Reprenons: les candidats aux prochaines élections sont
filtrés par «l'Administration», alias le système, alias le Pouvoir, alias pas
nous mais eux. Ensuite les candidats sont interrogés par la police et la
gendarmerie avant de se faire élire, alors qu'il faut le faire après leur
mandat selon la loi de déclaration de patrimoine. Ensuite, on valide et on
rejette et on exclut selon soi, selon le wali qui a, de par la loi, le pouvoir
discrétionnaire de rejeter une candidature (on nous l'a cachée, cette loi).
Ensuite, on achète des urnes transparentes à quelque 200 millions de dollars
(les anciennes ne l'étaient pas ?). Et ensuite, quand tout sera fait et défait
et refait, on vous appellera pour voter, c'est-à-dire valider. Reprenons donc:
le vote est un choix mais on n'a pas le choix de ne pas voter, ni même de
parler de ne pas voter. Le MJIC, Mouvement de la jeunesse indépendante pour le
changement, a vu certains de ses membres arrêtés à Alger parce qu'ils
distribuaient des tracts appelant à ne pas voter. La raison ? Le vote n'est pas
un choix mais c'est un choix obligatoire de le choisir et de voter. Absurde. La
raison ? Evidente: le vote est destiné à l'exportation, comme certaines dattes
du Sud. Pas le choix des électeurs mais le taux de participation. C'est
d'ailleurs un référendum, un plébiscite des «réformes». Ensuite, c'est un
mouvement de jeunes et le vote, le prochain, est un choix de vieux. Du système
vieux, de ses vieux, de sa vieillesse, de l'emploi de vieux et du
vieillissement précoce de la population assise entre la ride et l'évocation. Il
y a dans l'arrestation de ces militants du biologique, du politique. Du
persistant contre le naissant. De la relique contre le nouveau monde.
Donc Bouazizi est mort, Kadhafi aussi, Moubarak presque,
Ali Salah un peu, Bachar déjà, Benali absolument, mais ici, chez nous, rien.

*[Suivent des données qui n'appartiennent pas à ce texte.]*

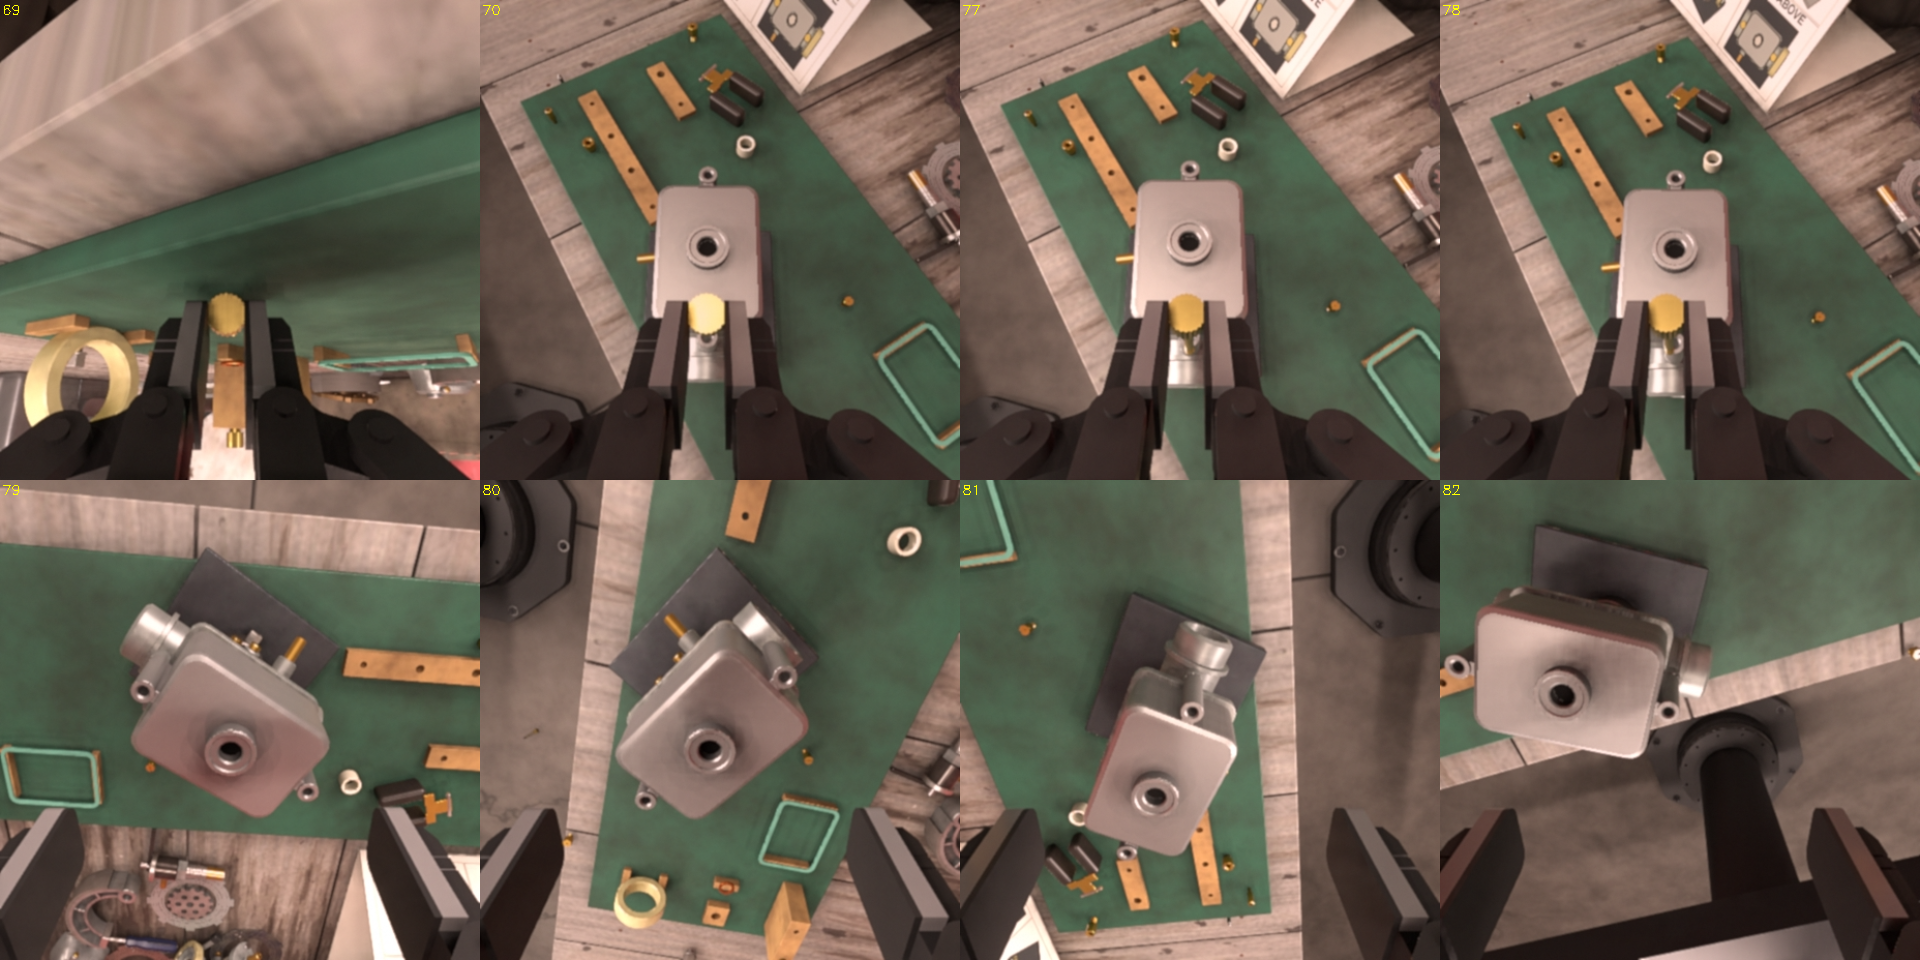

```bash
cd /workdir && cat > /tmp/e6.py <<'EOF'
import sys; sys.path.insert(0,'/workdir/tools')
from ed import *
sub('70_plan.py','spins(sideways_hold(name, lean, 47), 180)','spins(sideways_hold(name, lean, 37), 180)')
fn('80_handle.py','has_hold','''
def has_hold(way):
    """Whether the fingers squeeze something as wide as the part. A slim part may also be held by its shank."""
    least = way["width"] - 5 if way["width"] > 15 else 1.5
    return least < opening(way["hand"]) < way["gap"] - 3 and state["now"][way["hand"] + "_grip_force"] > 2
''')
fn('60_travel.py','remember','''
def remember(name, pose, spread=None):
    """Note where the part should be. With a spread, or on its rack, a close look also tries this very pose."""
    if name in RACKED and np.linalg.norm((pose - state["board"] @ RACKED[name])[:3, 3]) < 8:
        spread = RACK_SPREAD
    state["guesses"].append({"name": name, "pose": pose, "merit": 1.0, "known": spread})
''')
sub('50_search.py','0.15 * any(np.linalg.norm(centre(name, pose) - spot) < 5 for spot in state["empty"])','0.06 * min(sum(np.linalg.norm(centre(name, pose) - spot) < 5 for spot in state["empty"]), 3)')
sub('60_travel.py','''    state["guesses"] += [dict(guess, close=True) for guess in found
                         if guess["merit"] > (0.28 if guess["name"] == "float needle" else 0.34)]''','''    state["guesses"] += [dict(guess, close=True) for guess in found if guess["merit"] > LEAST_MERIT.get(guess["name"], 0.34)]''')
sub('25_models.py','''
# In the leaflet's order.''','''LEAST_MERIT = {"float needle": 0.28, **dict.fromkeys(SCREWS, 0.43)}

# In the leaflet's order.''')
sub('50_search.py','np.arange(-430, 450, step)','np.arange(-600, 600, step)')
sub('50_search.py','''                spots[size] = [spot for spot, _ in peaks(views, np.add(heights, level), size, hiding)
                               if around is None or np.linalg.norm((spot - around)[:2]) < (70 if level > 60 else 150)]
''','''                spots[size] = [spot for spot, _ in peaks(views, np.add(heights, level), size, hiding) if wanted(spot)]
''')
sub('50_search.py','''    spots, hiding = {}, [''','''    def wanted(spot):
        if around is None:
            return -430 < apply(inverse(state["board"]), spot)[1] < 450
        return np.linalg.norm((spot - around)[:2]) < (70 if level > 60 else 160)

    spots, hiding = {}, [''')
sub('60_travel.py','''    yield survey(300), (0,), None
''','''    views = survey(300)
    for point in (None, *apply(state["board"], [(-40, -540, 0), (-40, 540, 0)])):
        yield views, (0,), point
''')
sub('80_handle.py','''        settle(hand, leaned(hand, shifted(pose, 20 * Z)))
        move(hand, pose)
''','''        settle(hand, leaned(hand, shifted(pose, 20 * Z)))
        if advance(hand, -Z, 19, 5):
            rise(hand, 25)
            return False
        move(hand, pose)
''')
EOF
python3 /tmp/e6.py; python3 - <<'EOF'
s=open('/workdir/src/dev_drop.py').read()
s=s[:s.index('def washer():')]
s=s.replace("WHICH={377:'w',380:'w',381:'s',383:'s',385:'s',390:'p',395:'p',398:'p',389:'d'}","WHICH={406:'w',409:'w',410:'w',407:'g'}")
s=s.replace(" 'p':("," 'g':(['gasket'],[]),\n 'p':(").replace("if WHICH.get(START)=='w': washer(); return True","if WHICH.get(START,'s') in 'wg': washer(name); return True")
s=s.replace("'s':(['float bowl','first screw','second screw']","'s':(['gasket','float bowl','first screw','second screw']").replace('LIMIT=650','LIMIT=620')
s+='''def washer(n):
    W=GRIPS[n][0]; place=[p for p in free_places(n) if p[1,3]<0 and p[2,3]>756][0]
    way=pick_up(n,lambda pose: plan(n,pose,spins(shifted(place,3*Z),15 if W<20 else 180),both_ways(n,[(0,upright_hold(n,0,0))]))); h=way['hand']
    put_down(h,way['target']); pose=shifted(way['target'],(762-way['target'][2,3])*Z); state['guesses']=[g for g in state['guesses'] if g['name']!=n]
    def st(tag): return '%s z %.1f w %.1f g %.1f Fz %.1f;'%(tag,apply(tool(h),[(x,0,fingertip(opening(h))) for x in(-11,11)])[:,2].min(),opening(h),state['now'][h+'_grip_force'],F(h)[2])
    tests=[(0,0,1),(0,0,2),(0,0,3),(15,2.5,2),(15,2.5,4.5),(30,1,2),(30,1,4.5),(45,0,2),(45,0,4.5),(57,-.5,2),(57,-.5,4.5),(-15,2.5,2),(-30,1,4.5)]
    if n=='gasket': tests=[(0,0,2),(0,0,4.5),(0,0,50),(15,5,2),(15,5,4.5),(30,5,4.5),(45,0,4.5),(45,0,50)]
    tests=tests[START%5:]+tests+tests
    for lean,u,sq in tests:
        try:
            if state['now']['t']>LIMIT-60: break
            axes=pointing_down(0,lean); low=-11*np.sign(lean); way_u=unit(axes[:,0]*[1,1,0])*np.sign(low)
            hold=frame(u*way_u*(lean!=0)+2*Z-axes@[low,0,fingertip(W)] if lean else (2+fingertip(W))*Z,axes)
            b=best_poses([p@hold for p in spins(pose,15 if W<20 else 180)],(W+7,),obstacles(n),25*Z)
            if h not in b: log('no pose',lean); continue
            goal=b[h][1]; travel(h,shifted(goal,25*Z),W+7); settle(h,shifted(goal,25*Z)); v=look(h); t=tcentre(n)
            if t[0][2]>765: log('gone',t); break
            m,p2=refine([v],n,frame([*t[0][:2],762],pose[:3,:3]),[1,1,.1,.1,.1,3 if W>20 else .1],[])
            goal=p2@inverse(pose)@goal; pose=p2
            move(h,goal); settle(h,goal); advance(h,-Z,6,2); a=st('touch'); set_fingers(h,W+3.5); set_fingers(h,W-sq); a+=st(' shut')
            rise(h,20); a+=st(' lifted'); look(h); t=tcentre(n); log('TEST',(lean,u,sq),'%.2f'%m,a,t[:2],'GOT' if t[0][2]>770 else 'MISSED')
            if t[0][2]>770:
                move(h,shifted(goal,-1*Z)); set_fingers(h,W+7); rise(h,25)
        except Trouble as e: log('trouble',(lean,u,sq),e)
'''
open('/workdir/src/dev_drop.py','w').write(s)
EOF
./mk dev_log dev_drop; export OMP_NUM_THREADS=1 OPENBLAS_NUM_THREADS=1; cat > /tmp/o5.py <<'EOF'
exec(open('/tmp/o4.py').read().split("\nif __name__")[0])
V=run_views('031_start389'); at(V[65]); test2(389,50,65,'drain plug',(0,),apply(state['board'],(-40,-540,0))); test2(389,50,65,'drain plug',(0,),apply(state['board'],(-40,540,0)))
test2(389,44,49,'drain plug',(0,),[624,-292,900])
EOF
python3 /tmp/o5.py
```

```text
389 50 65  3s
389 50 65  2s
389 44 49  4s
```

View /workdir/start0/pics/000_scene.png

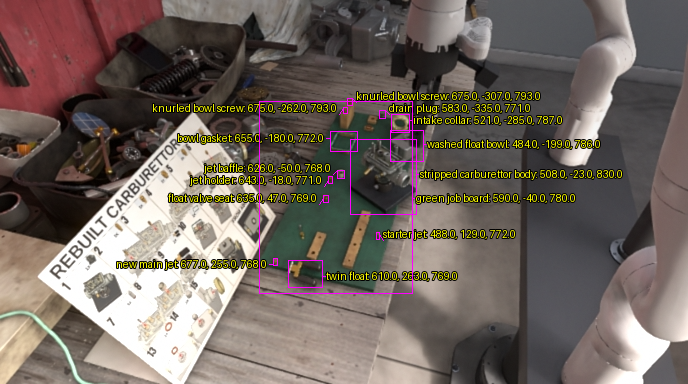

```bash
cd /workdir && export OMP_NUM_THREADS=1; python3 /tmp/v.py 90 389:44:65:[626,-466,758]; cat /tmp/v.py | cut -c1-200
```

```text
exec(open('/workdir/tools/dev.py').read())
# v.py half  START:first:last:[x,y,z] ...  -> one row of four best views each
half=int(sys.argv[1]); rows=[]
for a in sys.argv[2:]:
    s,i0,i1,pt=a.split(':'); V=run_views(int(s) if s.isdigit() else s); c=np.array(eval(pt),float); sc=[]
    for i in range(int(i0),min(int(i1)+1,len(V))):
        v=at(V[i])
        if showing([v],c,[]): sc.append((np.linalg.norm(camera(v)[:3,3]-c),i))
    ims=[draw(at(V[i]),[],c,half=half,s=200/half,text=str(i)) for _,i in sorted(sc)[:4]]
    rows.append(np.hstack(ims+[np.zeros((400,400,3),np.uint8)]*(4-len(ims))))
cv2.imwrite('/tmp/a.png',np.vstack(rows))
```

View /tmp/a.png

Rien n'a changé. Les mêmes méthodes, la même propagande, les mêmes
interdictions de dire non ou de dire que je vote autrement, la même
administration qui vote et signe avant le peuple, le même jeu de liste et
d'ailleurs les mêmes partis mais avec d'autres sigles et les mêmes pouvoirs
accordés au wali et ôtés des mains du peuple. On ne démocratise pas un système
avec un discours. D'ailleurs c'est l'une des étonnantes croyances de l'ancienne
génération au pouvoir: croire que donner des instructions suffit pour provoquer
la pluie. Croire que «jurer» est «changer». Le système actuel n'acceptera que
ce qu'il voudra. Le vôtre est contrôlé, balisé, fixé. On aurait pu croire que
c'est un vote si on avait le droit de dire que je ne veux pas voter mais ce
n'est pas le cas. Un ancien membre du Conseil constitutionnel l'a même expliqué
à l'ENTV: ceux qui ne votent pas sont des hors-la-loi, des repris de justice et
on peut les retrouver, à partir du 11 mai, car ils n'auront pas d'encre noire
sur l'index gauche. «A voté» est déjà tamponné sur certains dos. Beaucoup.